Bank lending rates are about 13 percent in Malaysia, 25 percent in Thailand, 18 percent in South Korea, and 50 percent in Indonesia. "There's considerable discussion about the proper stance of monetary policy," says David Lipton, U.S. Treasury's undersecretary for international affairs.

Treasury officials haven't been sure how to handle the criticism. At times, they have blamed the IMF for the tight monetary policy--and the Germans for insisting that it apply such conditions. Sometimes they've ducked the question in public. And at other times, they support the tough IMF stance and help guide it.

Mr. Rubin made a spirited defense of IMF policy yesterday. Speaking after Mr. Anwar at the symposium, he said, "The cause (of the Asian crisis) isn't the reform programs; reform is the answer."

The Treasury secretary says the Asian crisis is essentially one of confidence. The best way to restore investor confidence, he argues, is to reform financial institutions, restructure corporations overburdened by debt, and prohibit governments' telling banks to lend to favored companies. Healthier banks could begin lending again to power an economic revival.

The Trouble With Easy Money

Easy money would hinder such changes, Mr. Rubin argues, leading to further declines in local currency values and making repayment of dollar-denominated debt even harder. That would worsen banking problems and cause investors to shun economies that try such a strategy, he says.

Mr. Rubin tested his theories yesterday on U.S. business officials who gathered at the residence of the U.S. ambassador to Malaysia. Peter Woicke, managing director of J. P. Morgan & Company's Asia-Pacific subsidiary, said he advises the Malaysian government to boost rates even higher to defend the currency and push companies to reform. "With artificially low rates, you postpone problems," Mr. Woicke said.

The argument intrigued Mr. Rubin, a former cochairman of Goldman, Sachs & Company. "In a way," he responded, lower rates "are a device for delaying and not facing what needs to be done."

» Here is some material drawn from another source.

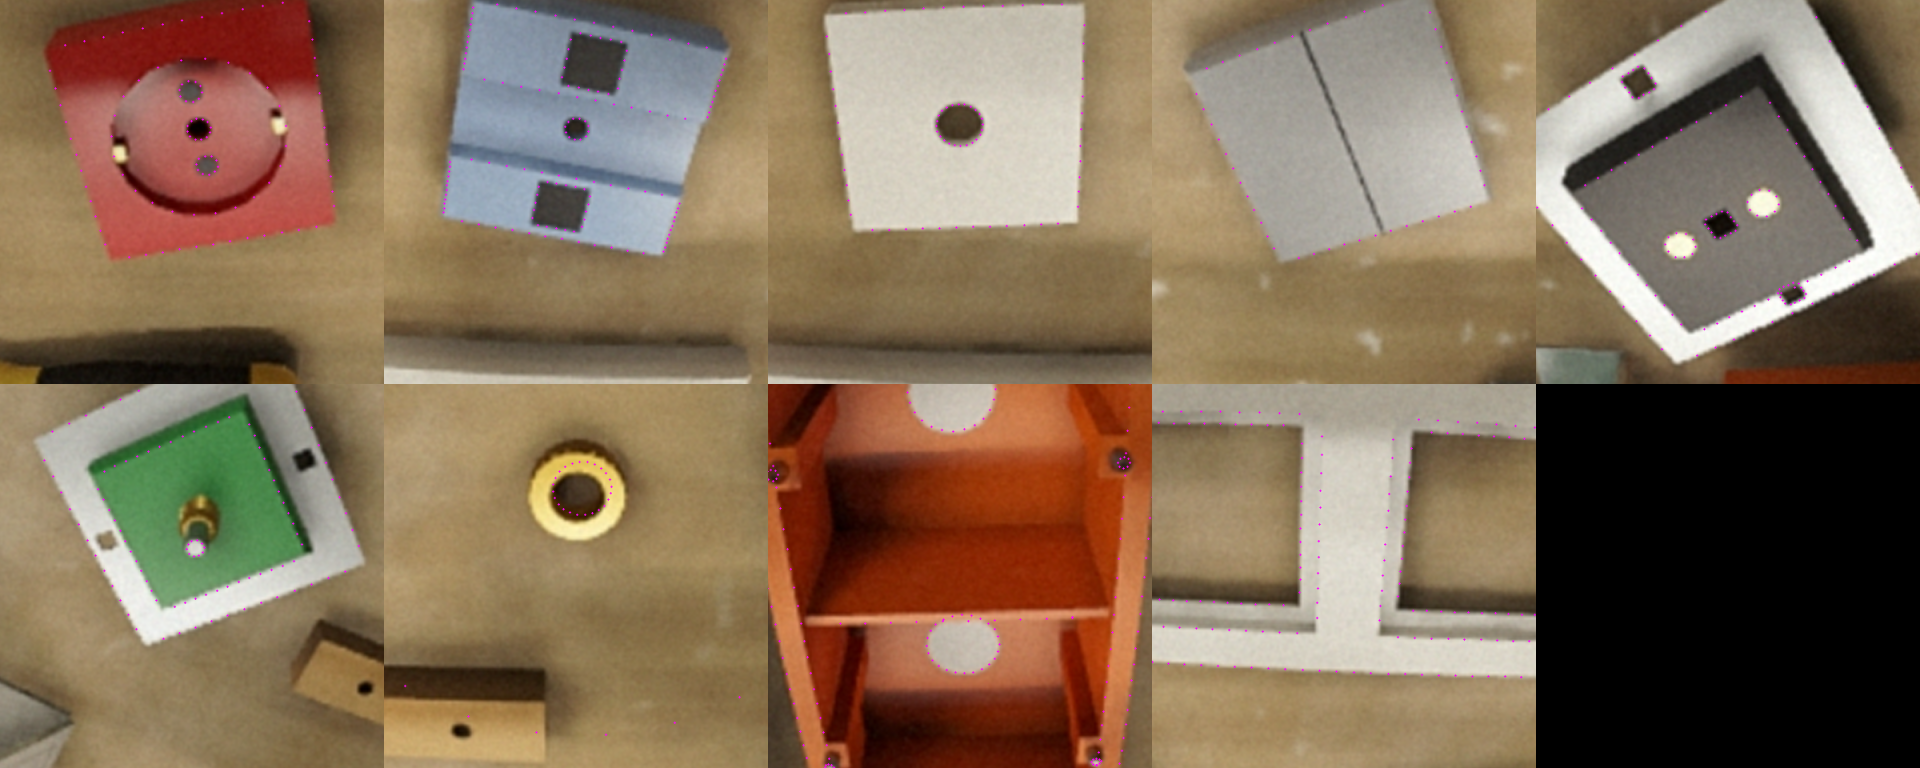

But then he asked the group, What about the potential for high rates to "strangle business"? Mr. Woicke cited Japan, where interest rates are below 1 percent and banks still aren't lending. That clinched it for Mr. Rubin, who criticizes Japan at every Asian stop for failing to solve its economic problems.

Pressed at the news conference later, Mr. Rubin said, "What the IMF has done is about right." Raising rates further "could strangle the economy," but lowering them would wreck things too. "It's a question of reaching the right balance," he explained before heading off in an air force jet to spread the word in Thailand.